Photos courtesy of Oculus.

Nearsightedness, farsightedness, and astigmatism are caused by imperfections in the shape of cornea which in turn results in blurred or distorted vision. The cornea is a key factor in the overall eye health. With the increase in the amount of ocular surgical procedures, it has become increasingly more important during pre-operative examinations to test the eyes to ensure the best surgical decision for the patient.

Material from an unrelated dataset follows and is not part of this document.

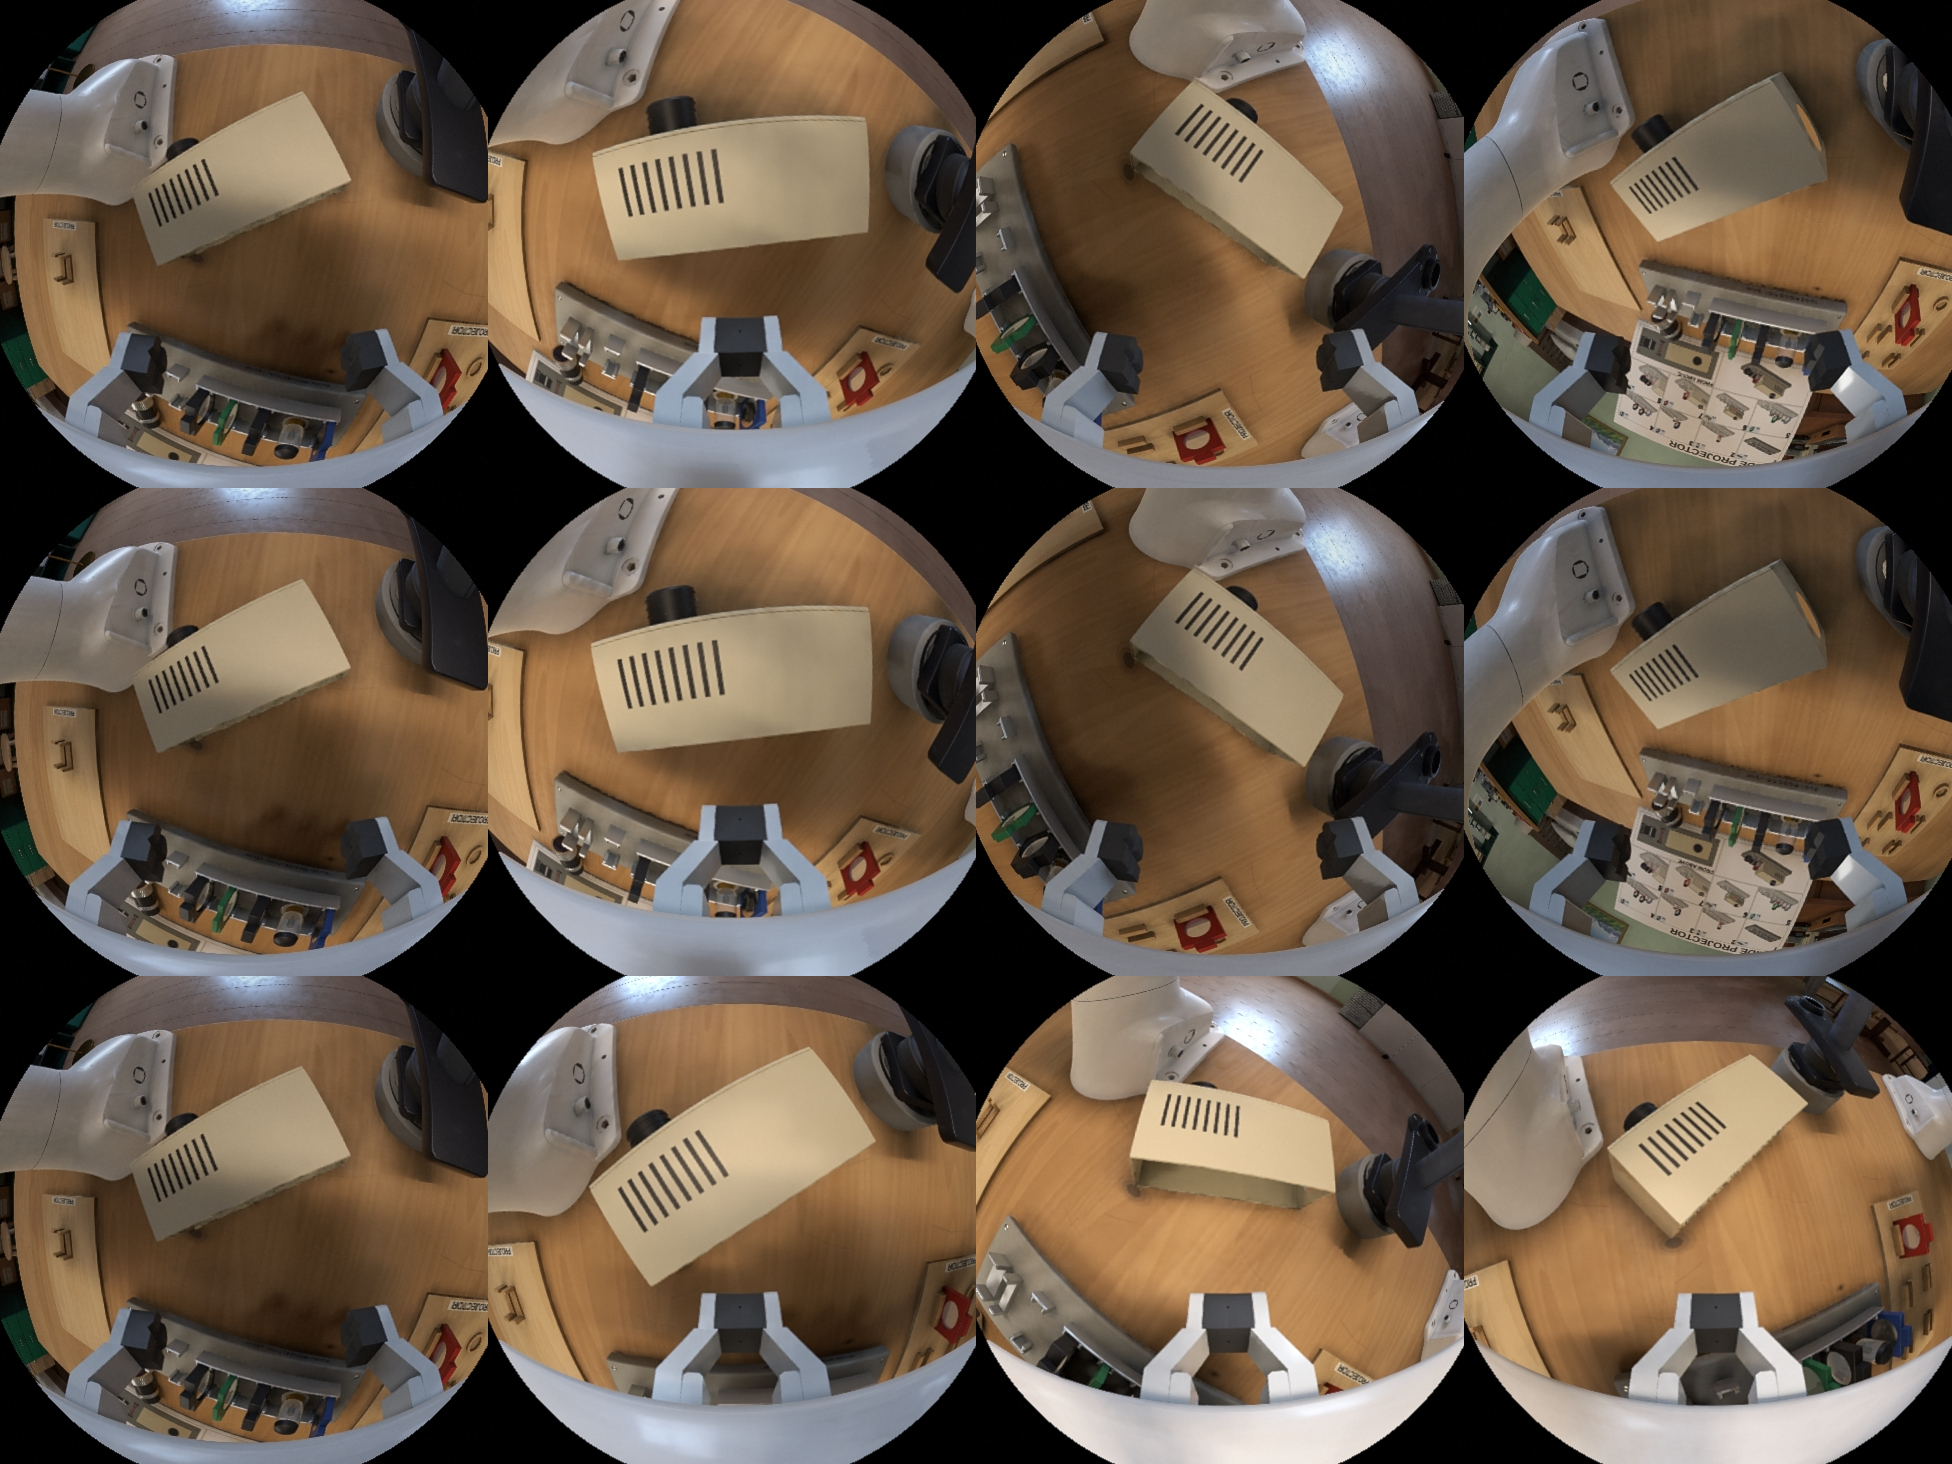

Corneal topography used to be the only way that doctors were able to measure corneal curvature and its irregularities. The limitation to this type of measurement is that the topographer is only able to measure the anterior surface of the cornea. Abnormalities present on the posterior surface of the cornea were not discernible and often responsible for poor outcomes with laser vision correction.

Oculus’ Pentacam® tomographer has been a part of revolution in eye technology that can help include or exclude patients seeking laser vision correction. The Pentacam maps the anterior segment of the eye by using a rotating Scheimpflug camera, which supplies pictures in three dimensions. The images taken can then be analyzed at different depths and from different viewpoints.

The images obtained by the Pentacam are captured using the Scheimpflug Principle. This is a principle that describes the orientation of the plane of focus of an optical system, when the lens plane is not parallel to the image plane. When a subject is not parallel to the sensor plane, the lens plane has to be tilted so the subject plane, lens plane, and sensor plane all meet at the same point. The cornea center is precisely measured by the rotating camera.

The Pentacam consists of a Scheimpflug camera and slit lamp illumination, which combined, rotates around the eye. The slit illumination illuminates a thin layer in the eye. Since the cells are totally transparent, the light is scattered—creating a sectional image that is captured by the camera. The result is sharp images from the anterior surface of the cornea to the posterior surface of the lens. The Pentacam measures 138,000 true elevation points in less than two seconds and analyzes the complete anterior segment at different depths and from different viewpoints. At the same time, any eye movements are automatically captured and corrected by a second pupil camera.

Photos courtesy of Oculus.

The Pentacam software analyzes and evaluates all the data acquired and then extrapolates this data into various colored maps of curvature, elevation, anterior chamber angle, chamber volume, and lens densitometry.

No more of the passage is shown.